There is something to the argument proffered by the likes of Keith Allred, a retired naval officer who served as a presiding judge over the first US military commission case since the Nuremberg trials, who asserts that trying Al Qaeda suspects in civilian courts undermines the purpose of the Laws of War and the Geneva Convention since “Trying these men in federal court improperly rewards their abuse of civilian status to engage in hostilities by giving them greater protection than we would give to a prisoner who complied with the laws of war.” 

At the same time, it must also be noted that the trial of certain non-combatant figures in a civilian criminal court may not necessarily obviate the chances of the civilian sphere being utilised as an instrument of state vengeance.

Emotions of communal outrage, of wounded national pride and a pervading sense of the need to revenge a perceived wrong may lurk in the mindset of the general populace as the triumphant reaction of large segments of the American people to the assassination of Osama Bin Laden showed.

The post-war trial in Britain of William Joyce, the notorious Nazi radio propagandist Lord Haw Haw, demonstrated the convergence of popular public sentiment and state policy in contriving the judicial murder of an unpopular defendant; this the outcome to be, regardless of any extenuating circumstances or facts absolving the defendant.

Joyce was put on trial for his life for treason because he had given “aid and comfort to the King’s enemies”. He ought to have avoided the hangman’s noose on the legal technicality that he was not a British subject at the time of the relevant broadcasts.

Although he became a naturalised German citizen in 1940, the prosecution claimed that he was still a British citizen for nine months of his broadcasts before he acquired German citizenship.
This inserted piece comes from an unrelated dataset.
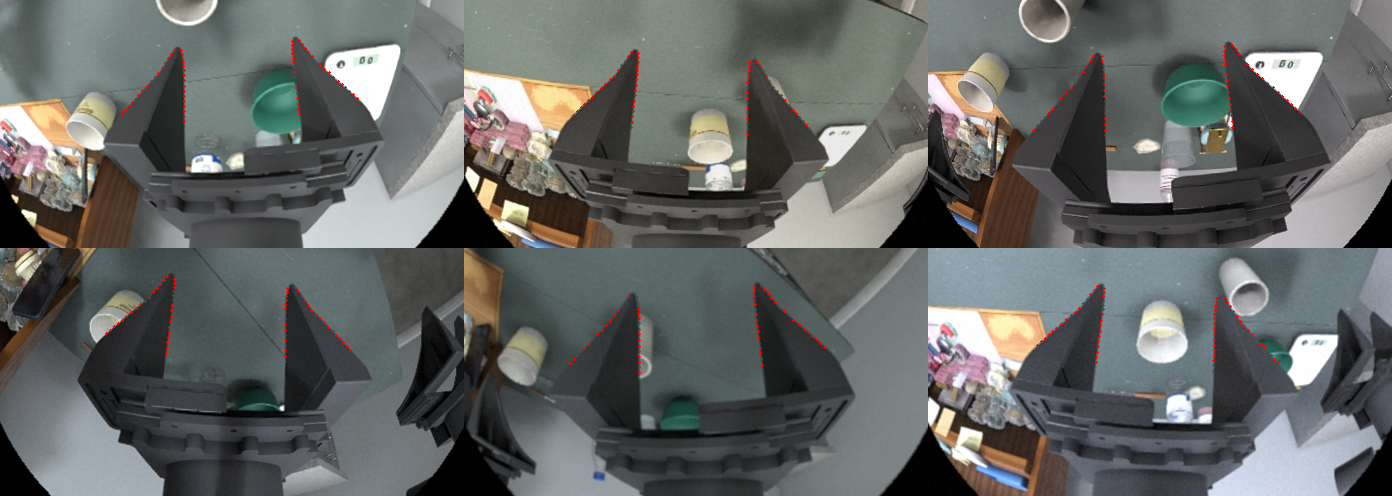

This is disputed because Joyce, who was born in America to Irish parents, fraudulently obtained a British passport sometime during the 1930s.

This argument was overborne by the prosecution's counter-argument that he was effectively still under the protection of the crown by virtue of his physical ownership of a British passport.

Given what is known about the regime of torture in the Guantanamo security regime as well as at the ‘black site’ locations run by the CIA, the use of military commissions in preference to the civilian criminal courts which objectively would be forced to terminate a trial process if held within their jurisdiction, bear the unmistakable hallmark of ‘drumhead’-style justice.

It is not difficult to read between the lines. The likes of al-Nashiri and Sheik Mohammed, who would pose a persistent threat to American national security if released from the civilian system of courts, would have to be kept under permanent detention or surveillance for the duration of a peculiar sort of war which is of indeterminate length; perhaps decades according to the most optimistic predictions.

Those insisting on the correctness of their trial by military tribunals have in mind the ultimate preconceived objective which most military commissions have tended always to have: to secure a guilty verdict and in this case to have both men and others executed.

The goal for them therefore is to put a gloss on things; to give any trial the veneer of due process. It is a view not unlike the one eventually favoured by Winston Churchill who initially was disposed to having the surviving key Nazi figures taken out and shot, but who was persuaded by Franklin Roosevelt that it would be better to put them on trial; a genuine form of trial rather than the propaganda value show trial favoured by Josef Stalin.

This is the crux of the matter: America, a nation predicated on adherence to the rule of law and as one which boasts about its institutions of governance which it seeks to export, will not be in a position to claim that it leads by example where it is seen to subvert the very principles it holds to be at the heart of its foundation.

(c) Adeyinka Makinde (2012)

Adeyinka Makinde lectures in Public Law at a London University.